Бусыга сообразил про задумку Прони и уже командовал:
— Тихон! Десять человек твоих воинов пусть толкут янтарь в мельчайший порошок! Проня делает фитили изо льна! А мы все станем плавить воск и катать свечи.
— Народу много, всем работы не достанется! — Тихон был доволен и хотел, чтоб каждый поучаствовал в общем деле.
— Отправляй сейчас же три десятка воинов на охоту. Я по мясу соскучился! — решил Бусыга и пошёл к монахам, стоящим у свечей с недоумёнными лицами, чтобы их обрадовать. — Тем людям, которые принесут вам завтра пищу, вы покажете, как зажигать свечи и научите их своей молитве. Потом к вам начнут приходить люди через день, всё больше и больше, потом...
— Потом у нас не останется воска и вот этого жёлтого божественного камня, — прервал Бусыгу старый монах.
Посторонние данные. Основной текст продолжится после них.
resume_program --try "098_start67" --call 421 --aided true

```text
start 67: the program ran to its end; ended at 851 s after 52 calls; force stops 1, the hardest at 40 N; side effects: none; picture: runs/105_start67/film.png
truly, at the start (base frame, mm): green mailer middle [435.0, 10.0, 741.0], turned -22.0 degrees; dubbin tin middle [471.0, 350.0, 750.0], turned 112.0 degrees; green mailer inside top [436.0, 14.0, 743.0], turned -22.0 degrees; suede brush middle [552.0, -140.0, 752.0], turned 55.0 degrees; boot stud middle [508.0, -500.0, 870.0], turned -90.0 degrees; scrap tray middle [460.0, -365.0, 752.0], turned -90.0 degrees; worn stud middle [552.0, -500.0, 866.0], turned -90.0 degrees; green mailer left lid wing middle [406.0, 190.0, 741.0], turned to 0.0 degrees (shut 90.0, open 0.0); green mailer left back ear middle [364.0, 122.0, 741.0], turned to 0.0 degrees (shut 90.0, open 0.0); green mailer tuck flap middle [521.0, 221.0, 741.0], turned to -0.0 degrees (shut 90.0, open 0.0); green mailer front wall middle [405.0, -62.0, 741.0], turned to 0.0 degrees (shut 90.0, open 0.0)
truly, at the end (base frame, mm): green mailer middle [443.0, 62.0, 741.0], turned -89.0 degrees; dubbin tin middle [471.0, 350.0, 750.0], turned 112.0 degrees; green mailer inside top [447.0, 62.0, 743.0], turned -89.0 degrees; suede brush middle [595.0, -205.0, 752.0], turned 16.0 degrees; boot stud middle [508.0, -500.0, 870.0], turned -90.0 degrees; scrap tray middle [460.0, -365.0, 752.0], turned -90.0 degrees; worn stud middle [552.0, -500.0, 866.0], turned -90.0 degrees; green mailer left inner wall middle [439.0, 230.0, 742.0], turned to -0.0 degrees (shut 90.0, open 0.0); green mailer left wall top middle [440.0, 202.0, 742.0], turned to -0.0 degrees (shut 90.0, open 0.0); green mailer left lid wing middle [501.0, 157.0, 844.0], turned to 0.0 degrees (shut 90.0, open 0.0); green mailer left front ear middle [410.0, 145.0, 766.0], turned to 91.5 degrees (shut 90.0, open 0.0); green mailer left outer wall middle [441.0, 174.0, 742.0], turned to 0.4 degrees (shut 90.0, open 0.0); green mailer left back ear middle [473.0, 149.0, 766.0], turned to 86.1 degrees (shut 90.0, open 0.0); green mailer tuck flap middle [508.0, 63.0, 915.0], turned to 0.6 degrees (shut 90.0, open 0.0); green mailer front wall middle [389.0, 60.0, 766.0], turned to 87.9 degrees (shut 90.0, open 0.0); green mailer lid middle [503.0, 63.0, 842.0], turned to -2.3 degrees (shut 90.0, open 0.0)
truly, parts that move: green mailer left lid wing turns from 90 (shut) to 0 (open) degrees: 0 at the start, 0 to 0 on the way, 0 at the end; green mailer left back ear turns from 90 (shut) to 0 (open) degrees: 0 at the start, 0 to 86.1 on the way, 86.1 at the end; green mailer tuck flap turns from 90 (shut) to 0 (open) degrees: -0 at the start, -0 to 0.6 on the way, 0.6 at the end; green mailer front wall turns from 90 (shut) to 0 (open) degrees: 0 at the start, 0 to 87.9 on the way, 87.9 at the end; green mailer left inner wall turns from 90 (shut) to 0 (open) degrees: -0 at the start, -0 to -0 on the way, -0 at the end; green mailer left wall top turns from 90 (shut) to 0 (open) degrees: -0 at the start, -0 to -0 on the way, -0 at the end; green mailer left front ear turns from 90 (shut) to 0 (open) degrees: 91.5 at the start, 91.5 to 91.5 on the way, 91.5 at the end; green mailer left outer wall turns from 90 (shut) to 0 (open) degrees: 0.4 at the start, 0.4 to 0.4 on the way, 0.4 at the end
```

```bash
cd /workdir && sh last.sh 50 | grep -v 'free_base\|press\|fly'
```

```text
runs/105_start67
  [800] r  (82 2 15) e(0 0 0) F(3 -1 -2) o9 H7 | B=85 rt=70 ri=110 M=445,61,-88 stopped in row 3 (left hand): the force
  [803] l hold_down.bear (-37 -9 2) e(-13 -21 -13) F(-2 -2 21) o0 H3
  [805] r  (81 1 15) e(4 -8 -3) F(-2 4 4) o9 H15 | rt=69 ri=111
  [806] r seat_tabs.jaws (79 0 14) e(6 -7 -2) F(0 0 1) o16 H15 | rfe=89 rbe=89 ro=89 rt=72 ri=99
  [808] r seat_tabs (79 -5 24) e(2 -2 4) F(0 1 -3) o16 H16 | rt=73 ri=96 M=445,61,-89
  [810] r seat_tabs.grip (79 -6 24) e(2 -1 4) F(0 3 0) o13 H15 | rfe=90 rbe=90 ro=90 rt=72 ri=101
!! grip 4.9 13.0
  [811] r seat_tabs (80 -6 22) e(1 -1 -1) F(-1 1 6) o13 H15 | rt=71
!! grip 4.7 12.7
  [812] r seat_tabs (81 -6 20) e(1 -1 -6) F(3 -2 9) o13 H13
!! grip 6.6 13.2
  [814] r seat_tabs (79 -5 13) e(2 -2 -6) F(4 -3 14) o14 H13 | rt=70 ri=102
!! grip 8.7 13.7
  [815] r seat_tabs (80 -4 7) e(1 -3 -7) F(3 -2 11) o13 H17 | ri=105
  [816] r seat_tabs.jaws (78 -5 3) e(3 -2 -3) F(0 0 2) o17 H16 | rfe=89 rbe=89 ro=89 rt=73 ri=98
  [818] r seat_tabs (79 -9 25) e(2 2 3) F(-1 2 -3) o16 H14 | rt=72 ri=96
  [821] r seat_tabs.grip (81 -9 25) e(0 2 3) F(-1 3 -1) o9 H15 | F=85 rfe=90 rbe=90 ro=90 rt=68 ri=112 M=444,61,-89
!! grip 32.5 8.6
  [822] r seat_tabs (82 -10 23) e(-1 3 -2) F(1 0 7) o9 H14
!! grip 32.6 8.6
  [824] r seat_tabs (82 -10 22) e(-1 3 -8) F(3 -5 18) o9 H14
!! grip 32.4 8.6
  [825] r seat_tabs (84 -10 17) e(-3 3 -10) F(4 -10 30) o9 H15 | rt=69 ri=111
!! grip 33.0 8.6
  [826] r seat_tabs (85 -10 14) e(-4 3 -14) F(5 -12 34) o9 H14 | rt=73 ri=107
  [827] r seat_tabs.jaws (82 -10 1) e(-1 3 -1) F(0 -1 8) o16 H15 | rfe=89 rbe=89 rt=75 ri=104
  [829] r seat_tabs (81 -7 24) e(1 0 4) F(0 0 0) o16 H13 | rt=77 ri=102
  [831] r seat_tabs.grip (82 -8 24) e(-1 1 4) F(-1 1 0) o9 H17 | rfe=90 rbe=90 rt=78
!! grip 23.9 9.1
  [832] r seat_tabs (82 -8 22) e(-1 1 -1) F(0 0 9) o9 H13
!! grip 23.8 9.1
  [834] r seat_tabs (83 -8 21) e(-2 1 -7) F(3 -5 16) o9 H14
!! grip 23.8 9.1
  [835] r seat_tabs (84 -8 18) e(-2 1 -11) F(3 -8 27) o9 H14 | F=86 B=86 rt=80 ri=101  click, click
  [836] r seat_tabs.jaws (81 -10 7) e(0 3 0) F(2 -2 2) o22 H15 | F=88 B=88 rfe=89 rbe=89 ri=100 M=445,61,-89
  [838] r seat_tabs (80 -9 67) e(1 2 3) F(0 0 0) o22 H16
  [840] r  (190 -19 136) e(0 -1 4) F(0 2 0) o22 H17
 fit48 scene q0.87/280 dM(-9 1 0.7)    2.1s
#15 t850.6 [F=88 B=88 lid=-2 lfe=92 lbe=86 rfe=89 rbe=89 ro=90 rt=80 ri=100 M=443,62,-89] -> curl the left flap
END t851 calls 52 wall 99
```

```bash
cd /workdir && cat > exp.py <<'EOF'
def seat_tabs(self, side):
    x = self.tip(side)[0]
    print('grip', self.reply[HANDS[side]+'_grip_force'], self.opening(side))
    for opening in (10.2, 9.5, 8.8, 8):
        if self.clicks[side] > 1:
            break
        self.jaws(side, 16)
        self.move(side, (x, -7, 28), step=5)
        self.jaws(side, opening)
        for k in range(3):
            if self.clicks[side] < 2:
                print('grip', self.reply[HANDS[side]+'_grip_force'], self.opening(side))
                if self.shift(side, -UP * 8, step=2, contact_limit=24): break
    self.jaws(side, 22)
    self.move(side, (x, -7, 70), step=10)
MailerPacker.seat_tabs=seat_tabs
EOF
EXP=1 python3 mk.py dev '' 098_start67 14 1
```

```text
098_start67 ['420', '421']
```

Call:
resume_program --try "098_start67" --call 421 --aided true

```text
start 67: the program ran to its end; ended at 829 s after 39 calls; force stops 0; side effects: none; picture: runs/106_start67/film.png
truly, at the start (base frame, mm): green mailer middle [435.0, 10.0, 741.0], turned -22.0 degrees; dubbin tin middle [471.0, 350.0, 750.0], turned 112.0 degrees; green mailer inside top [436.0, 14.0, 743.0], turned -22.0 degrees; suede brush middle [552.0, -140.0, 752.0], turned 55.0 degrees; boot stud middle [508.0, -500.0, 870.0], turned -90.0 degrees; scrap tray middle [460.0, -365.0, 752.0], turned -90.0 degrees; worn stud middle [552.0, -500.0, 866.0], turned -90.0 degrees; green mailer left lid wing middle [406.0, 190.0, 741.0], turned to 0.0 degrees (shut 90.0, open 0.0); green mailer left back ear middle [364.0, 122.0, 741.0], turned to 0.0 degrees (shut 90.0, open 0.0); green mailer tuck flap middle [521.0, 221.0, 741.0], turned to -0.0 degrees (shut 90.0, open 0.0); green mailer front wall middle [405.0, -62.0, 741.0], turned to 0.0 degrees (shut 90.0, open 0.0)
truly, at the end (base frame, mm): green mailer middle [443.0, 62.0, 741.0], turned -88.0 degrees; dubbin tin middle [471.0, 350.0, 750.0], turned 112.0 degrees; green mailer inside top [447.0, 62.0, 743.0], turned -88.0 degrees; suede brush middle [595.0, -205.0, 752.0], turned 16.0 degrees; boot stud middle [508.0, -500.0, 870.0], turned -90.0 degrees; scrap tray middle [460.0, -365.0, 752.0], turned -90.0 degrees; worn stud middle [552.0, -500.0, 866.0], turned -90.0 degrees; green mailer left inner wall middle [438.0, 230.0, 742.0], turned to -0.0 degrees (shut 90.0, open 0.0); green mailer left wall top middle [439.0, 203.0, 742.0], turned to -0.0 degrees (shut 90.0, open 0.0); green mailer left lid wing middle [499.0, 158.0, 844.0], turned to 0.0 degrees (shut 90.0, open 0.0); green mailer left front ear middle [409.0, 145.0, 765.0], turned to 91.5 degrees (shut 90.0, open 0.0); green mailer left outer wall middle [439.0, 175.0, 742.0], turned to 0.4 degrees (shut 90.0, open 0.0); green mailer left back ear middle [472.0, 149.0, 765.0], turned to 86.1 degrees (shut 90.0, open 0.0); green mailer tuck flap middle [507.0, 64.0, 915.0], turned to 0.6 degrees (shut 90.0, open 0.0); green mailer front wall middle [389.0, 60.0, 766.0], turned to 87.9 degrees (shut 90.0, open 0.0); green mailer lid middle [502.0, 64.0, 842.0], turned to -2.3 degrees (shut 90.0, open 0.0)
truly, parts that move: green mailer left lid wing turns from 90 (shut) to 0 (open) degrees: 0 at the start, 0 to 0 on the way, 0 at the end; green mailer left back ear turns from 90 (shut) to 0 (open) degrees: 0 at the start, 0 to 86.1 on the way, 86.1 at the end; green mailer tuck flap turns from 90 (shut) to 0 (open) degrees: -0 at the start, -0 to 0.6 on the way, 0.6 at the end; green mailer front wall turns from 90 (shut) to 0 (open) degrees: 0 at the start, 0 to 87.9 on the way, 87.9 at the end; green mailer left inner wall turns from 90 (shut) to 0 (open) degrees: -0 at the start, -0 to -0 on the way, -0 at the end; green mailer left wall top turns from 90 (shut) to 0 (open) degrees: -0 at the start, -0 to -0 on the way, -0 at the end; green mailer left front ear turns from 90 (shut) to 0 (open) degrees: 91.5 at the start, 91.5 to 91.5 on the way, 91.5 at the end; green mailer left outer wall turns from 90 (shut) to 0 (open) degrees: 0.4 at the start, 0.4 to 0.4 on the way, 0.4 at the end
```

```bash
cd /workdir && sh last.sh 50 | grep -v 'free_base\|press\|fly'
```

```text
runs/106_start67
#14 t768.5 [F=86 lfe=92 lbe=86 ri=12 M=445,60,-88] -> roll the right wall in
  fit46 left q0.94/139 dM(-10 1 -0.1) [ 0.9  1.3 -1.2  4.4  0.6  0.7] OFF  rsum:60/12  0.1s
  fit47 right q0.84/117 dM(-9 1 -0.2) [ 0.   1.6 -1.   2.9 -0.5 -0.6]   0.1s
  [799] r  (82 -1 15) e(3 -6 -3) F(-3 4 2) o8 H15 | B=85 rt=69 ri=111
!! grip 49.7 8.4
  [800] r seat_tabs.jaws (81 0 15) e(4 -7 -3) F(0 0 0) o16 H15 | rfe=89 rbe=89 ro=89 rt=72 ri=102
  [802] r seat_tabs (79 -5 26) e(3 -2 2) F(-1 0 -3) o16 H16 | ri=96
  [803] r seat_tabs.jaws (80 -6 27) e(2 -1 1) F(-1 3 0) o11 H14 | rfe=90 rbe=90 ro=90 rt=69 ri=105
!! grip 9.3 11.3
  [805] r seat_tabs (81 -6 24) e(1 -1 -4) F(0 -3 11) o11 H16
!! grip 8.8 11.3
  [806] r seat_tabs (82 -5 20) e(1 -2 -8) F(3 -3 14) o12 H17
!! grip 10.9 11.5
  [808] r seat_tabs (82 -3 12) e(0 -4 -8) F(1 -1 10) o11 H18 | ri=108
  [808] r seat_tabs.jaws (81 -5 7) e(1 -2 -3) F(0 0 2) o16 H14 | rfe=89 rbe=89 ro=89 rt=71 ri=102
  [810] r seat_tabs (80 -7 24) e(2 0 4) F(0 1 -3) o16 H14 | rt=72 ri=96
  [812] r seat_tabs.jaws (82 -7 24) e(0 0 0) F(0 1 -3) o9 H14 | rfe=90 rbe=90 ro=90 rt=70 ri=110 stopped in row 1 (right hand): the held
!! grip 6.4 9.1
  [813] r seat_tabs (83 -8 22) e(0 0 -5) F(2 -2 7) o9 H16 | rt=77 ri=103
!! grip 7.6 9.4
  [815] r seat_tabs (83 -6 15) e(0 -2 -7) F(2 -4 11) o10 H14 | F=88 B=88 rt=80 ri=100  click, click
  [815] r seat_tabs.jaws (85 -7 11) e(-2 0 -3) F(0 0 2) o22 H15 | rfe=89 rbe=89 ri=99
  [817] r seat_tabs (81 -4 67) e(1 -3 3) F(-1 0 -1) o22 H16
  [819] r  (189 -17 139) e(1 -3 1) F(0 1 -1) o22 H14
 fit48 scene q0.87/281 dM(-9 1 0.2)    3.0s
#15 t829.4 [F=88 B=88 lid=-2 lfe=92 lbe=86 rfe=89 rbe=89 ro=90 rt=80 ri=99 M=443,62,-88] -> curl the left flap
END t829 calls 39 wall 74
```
— Мы к вам вернёмся через год и опять принесём и воск, и божественный камень янтарь. А вам пока этого хватит! Учитесь катать тонкие свечи! Очень тонкие. Тогда надолго хватит! Ну, а из местных людей вы всегда спокойно, с расчётом, выберете себе учеников. Так?
— Хорошая у тебя задумка, русский человек, — ответил самый старый монах. — Ты спрашивал нас про золото. Мы скажем ответ тебе завтра, когда увидим, поможет ли людям огонь твоих свечей.
Назавтра со стороны большой равнины, что раскинулась в Китае между предгорьями Тянь-Шаня и рекой Янцзы, в город Хара-Хото пришли люди. Восемь человек. Четыре женщины, два ребёнка и двое мужчин. На мужчин страшно было смотреть — согнутые спины и огромные, раскоряченные руки, а сами маленькие, дохленькие.
Пришедшие, не обращая внимания на стадо верблюдов и сотню лошадей, пасущихся на реке у города, тихо вошли в калитку, прошли мимо чужих им людей, как мимо статуй, и приблизились к алтарному камню, на котором накануне все катали свечи.
Алтарный камень был продолговатым, очень прочным, чёрного цвета, с белёсыми и красноватыми прожилками. Проня вчера бил по нему молотком, под вздохи монахов, но не смог отбить ни кусочка.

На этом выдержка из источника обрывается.